Of the top 15 loads for low SD in the data, the first eight were in the same order or sequence from best to worst. After that, the orders were not the same. The lowest SD recorded for this caliber among my data was a 3. Extreme spread was 13 fps for the same 10 shots. That load came up number one in the .300 Winchester Magnum data on both extreme spread and standard deviation. The load was a Swift 200-grain A-Frame ahead of 70 grains of Reloder 19 in a Federal case with a CCI 250 primer. The overall cartridge length was 3.337 inches. The combination produced a group size of 1.19 inches for 10 shots. The first three shots went into .50 inch, and the first five went into .77 inch. By the way, the smallest 10-shot group did not coincide with this most uniform velocity. The smallest 10-shot group among the .300 Winchester Magnum data was 1.06 inches.

This is the data sheet from an Oehler Model 43 chronograph that includes information on each shot of the load that produced a standard deviation of 3 and an extreme spread of 13 fps.

My data indicates that the original group was fired on June 8, 2000. I decided to shoot this same load again in the same barrel. The plan was to fire five 10-shot strings to see how the initial load compared today and how the SD and ES figures look with an increasing number of rounds fired. Would extreme velocity spread and standard deviation be close to the original test, and would they be close to the same as the number of rounds increased?

First, the results were not the same as in the original test. Charting all six 10-shot strings reveals that not only were ES and SD significantly poorer for the recent test, but velocity averaged 88 fps slower, and pressure was about 1,340 psi lower.

For one thing, while the components were the same, I used different lots back then. Also, records indicate that when the low SD and ES were provided back in 2000, only 212 rounds had passed through the barrel. At the start of the recent test firing, the barrel had 2,180 shots through it, and 22.61 pounds of powder as well. That is the better part of the life of a .300 Winchester Magnum barrel. All that erosion accounts for the lower pressure and velocity, and likely explains the poorer uniformity. It made sense to separate out the old test from the current 50 rounds in successive 10-shot strings.

Through the course of the shooting, the predictive SD relating to the mean velocity tends to be stable and close to its original statistical prediction regardless of the number of shots fired. Since ES encompasses the full velocity of each shot, it tends to increase with additional shots fired. If 50 shots are fired and only one abnormal round produces an excessively high or low velocity, it alters ES a lot – not so with SD.

In the end, SD and ES, while both provide a measure of uniformity, are totally different numbers and in a sense cannot be compared. To use both would be confusing, and that is a good reason why Handloader magazine has the policy of using only extreme spread when referring to velocity uniformity.

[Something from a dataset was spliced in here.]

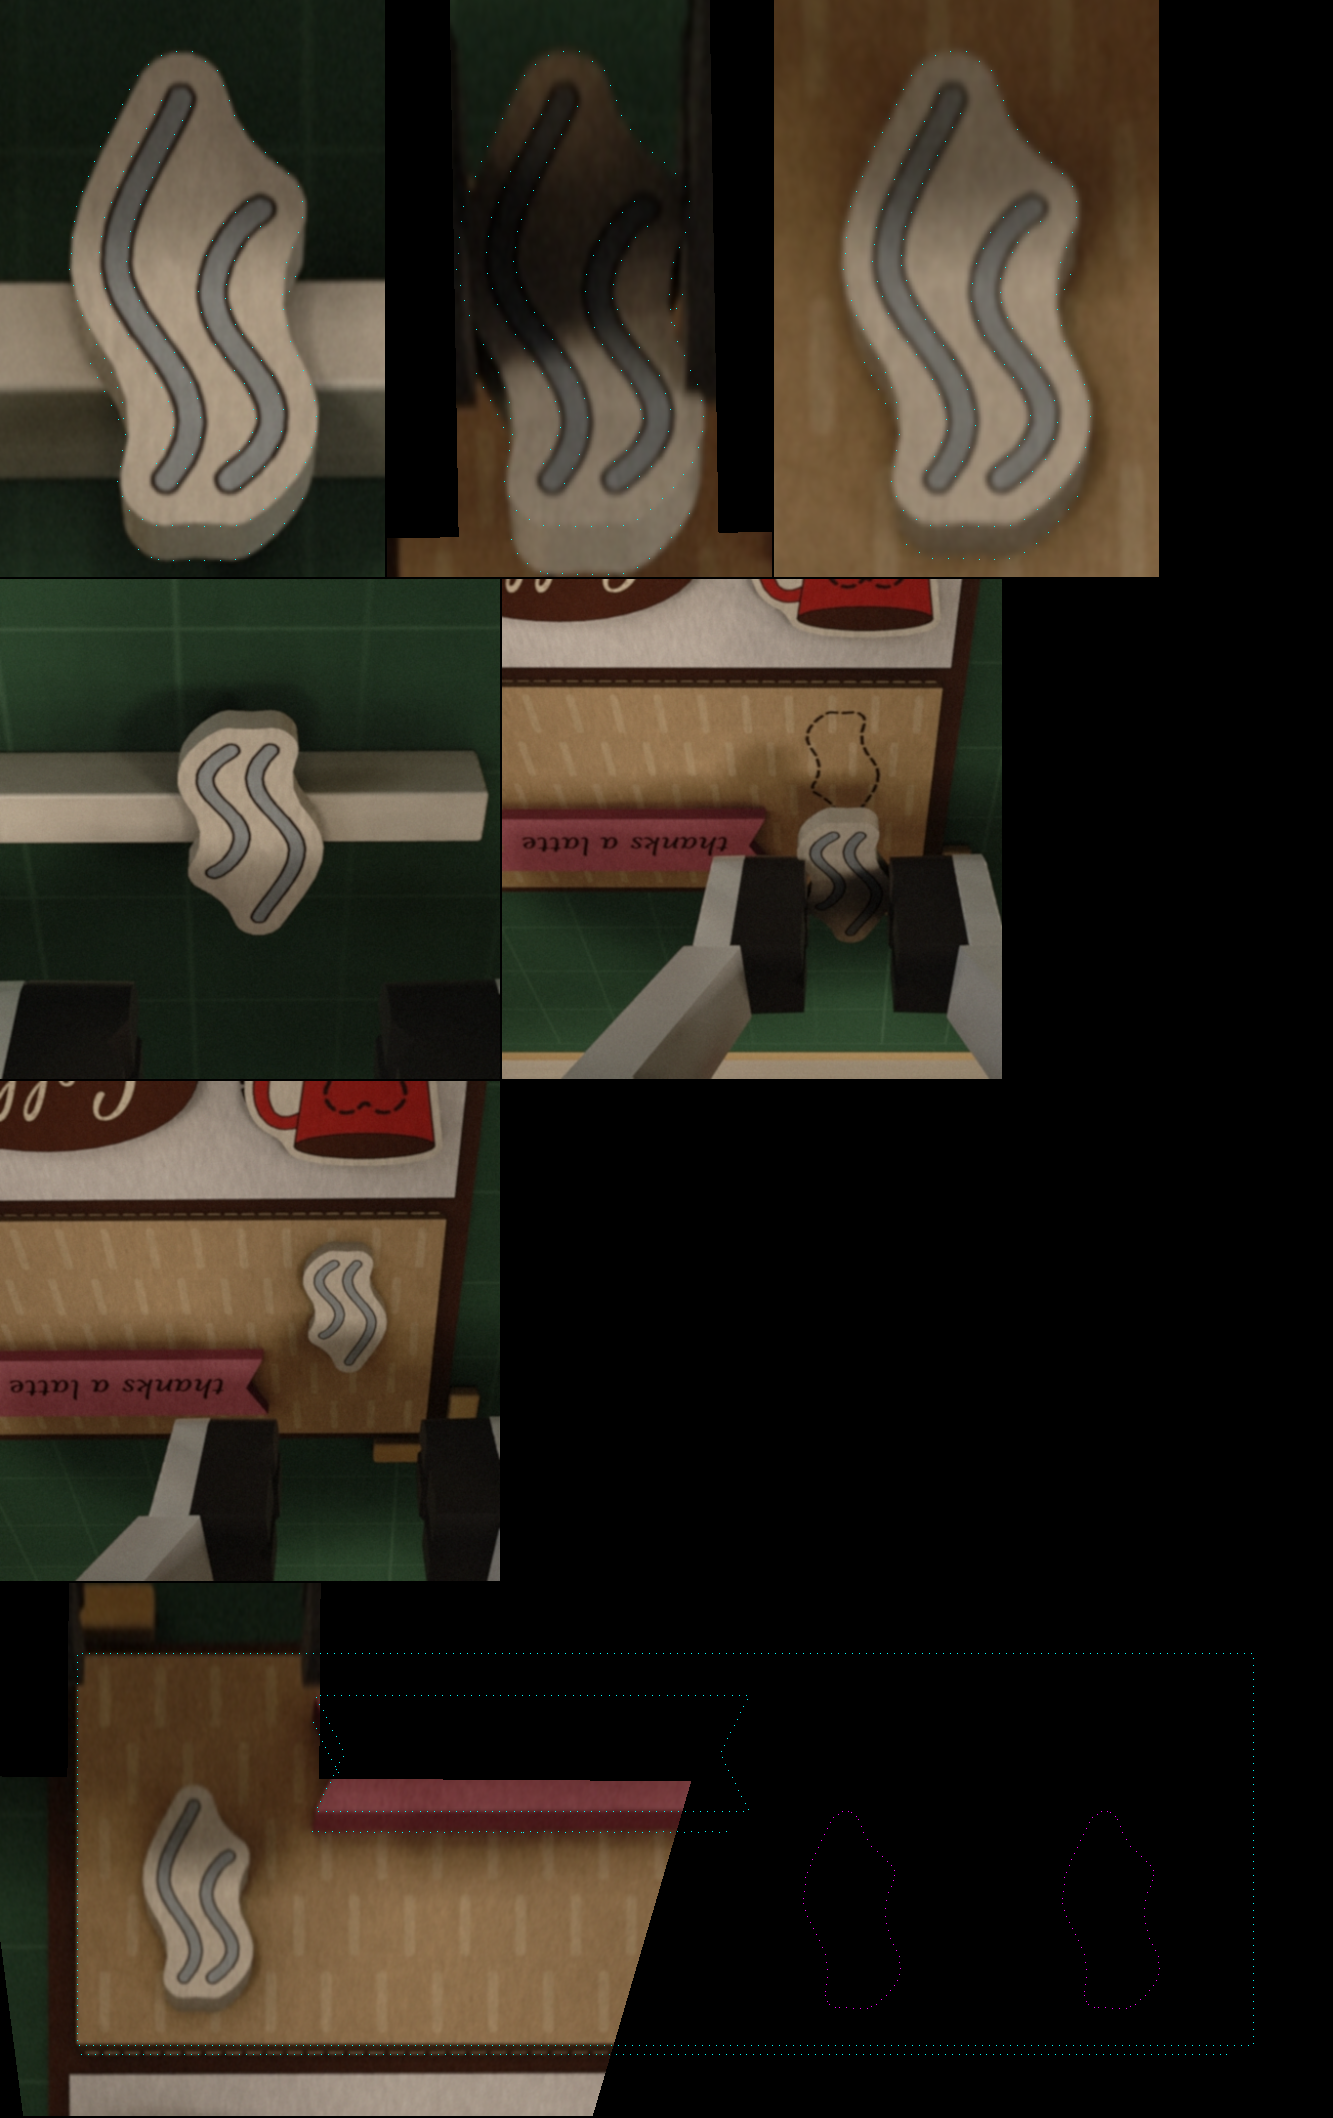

Insofar as the rarity or quality of an SD of 3, I have six of them among nearly 3,000 10-shot strings fired and recorded among all calibers. Each of these low SDs are in a different caliber. As for ES, the lowest is a 9, and there are four of them, again in four different calibers. If you have an SD of 3 or an ES of 9 fps for 10 shots in a rifle, you have a load with exceptionally uniform velocity. It is something to shoot for, a real challenge. If you have an SD less than 10 or an ES less than 35 fps, it is likely in the upper quarter of randomly assembled hunting handloads. It is worth experimenting with that combination if looking for a great load.